Вместе с «Адмирой» пришло множество невероятных вещей «аксессуаров». Ревущий и постреливающий, сильно греющийся проектор; бобины; пластиковый экран, с усилием вытягивавшийся из металлической трубки с черной ручкой, за которую же и подвешивался, и легко, с пшиком всасывавшийся обратно; монтажный столик с массой маленьких чудных прилад и не выветривающимся с годами пьянящим запахом грушевой эссенции; черный пластмассовый бачок для проявки с крутящимся барабаном; пакетики, собирательно именуемые неблагонадежным словом «химикалии»; развешенная над ванной для просушки пленка, аккуратно прицепленная к бельевым веревкам специальными, не бельевыми, не советскими миниатюрными прищепками веселых цветов; нож-коробочка для продольного членения на две самостоятельные киноленты двусторонней высохшей пленки.
Первое, что я увидел на экране, были апостолы и Смерть на часах Староместской площади. «Апостолы, объяснили мне. Смерть, Прага». Та первая пленка была цветной. «Тусклое золото для безволосых», о котором прочел двадцать лет спустя в «Рекламах» Гали-Даны. Апостолы и Смерть водились в Праге, из которой только что вернулась мама. Это было первым уроком кино, преподанным мне за тридцать лет до знакомства со Шванкмайером. Непосредственно следом за Смертью возник Штраус из пражского зоопарка, бежавший на меня, растопырив нелетающие крылья и хвост.
Кино было больше чем искусством.
Когда фильм бывал неинтересным, вроде покупной «Карелии страны озер», я любил смотреть на стремительные пляски пыли в луче проектора. Проектора так и звали, без затей «Луч». Он был по-стальному прост, тяжеловесен и даже грубоват. Легкая таинственная вороненая иностранка «Адмира» вызывала мое восхищение. Она была под стать Багире.
После Праги всё стало черно-белым.
Когда снимали взрослых, им тщетно втолковывали, что надо двигаться. Когда снимали меня, мне кричали, что я не попадаю в рамку, выпрыгиваю то и дело из кадра, что нельзя всё время носиться и скакать, как бешеный, что всякое кривляние имеет свой разумный предел. Предела не было.
Чуть позже возникли магнитные латинские буквы с черной металлической доской для титров и невероятный штатив, чьи эволюции по вытягиванию и раскорячиванию ног, передвигавшихся по отцовскому кабинету с грацией подагрического насекомого, были немедленно засняты с помощью кнопки для покадровой съемки со второго, дружеского штатива. Занималась заря мультипликации. На черной доске скакали и кривлялись латинские буквы, дурачились сложенные из них недочеловечки. Потом появились проволочные танцоры с головами из шариков для пинг-понга.
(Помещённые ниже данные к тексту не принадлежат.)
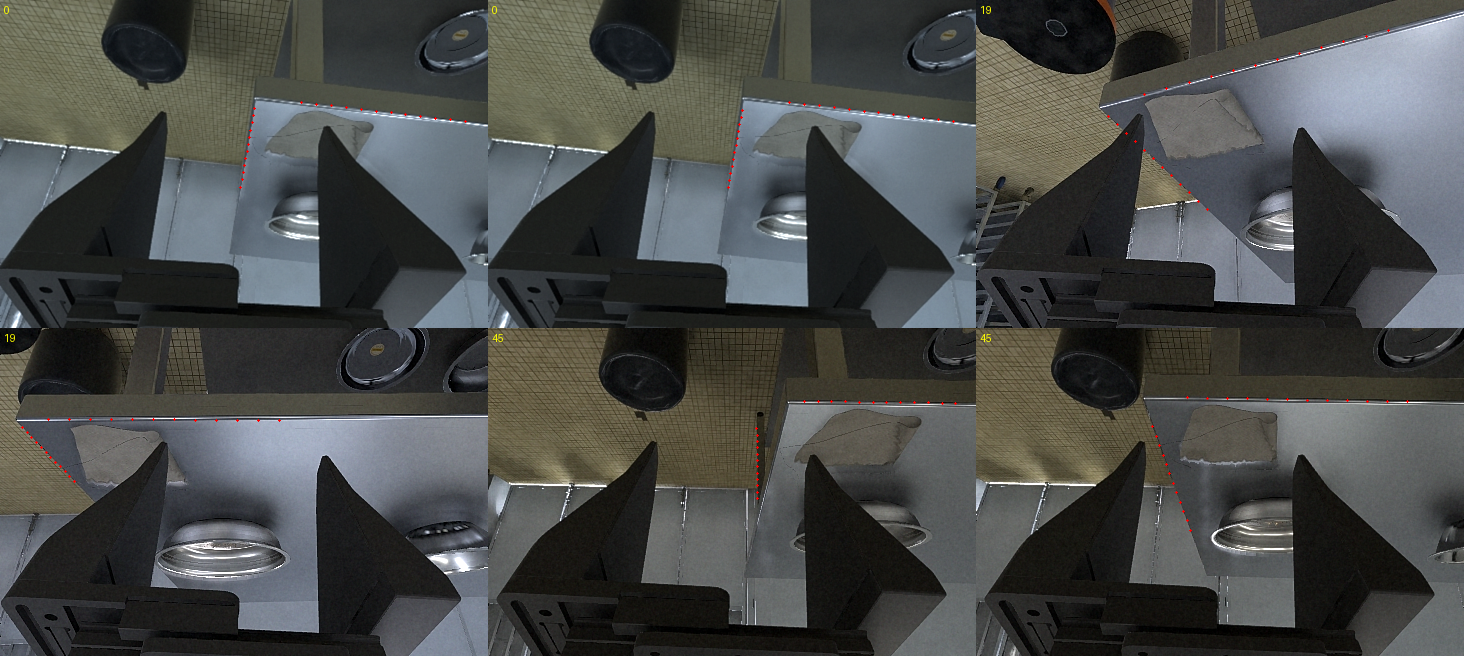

Примерно тогда же пропали фирменные навинчивающиеся крышечки с объективов и были заменены пластиковыми, с болгарских винных бутылок белой для широкоугольника и красной для телевика слегка надрезанными с боков для подгонки калибра.
В игровом кино широко использовались техники комбинированной съемки, магия черного фона, игры исчезновений и возникновений из пустоты. До сих пор я не видел во всем мировом кинематографе эффекта более сверхъестественного, чем бегущая одновременно задом-наперед и вверх ногами трясогузка из домашней фильмы «EGO». В «Нептуне-67» я в шапочке купальной ласточкой летел со скалы вниз на протяжении пятнадцати секунд и, наконец, плюхался в ванну подвиг, недоступный никакому Шварценеггеру.
Из многократно виденного мной в дырявой памяти осталось так немного: профессор Зингер и профессор Александров со свернутыми, как ковры, оленьими шкурами под мышками на острове Диксон; Евсей Михайлович и Стас Палисандрыч, распивающие сок «Греко» из зверски пробитой ножом жестяной банки; заход солнца над дрезденским Цвингером; Гассан Абдурахман ибн Хоттаб и Ходжа Насреддин за чайной церемонией с Ларочкой Алиевой; неподвижный и застенчиво улыбающийся Михаил Станиславович со шлангом на своем огороде; серый флаг, красиво развевающийся на ветру над серой палаткой.
Я рано, годам к десяти, потянулся рукой к объективу, но ничто из моих детских проб и ошибок объективной ценности не представляло. Единственная фильма, снятая от начала и до конца моими руками, называлась «Бди!».
При отъезде «Адмира» растаяла в пространстве всё еще необъятной страны. За «Луч» в рижской комиссионке дали девять рублей. Но к тому моменту всё это уже не имело никакого значения. Кино ушло из моей жизни гораздо раньше.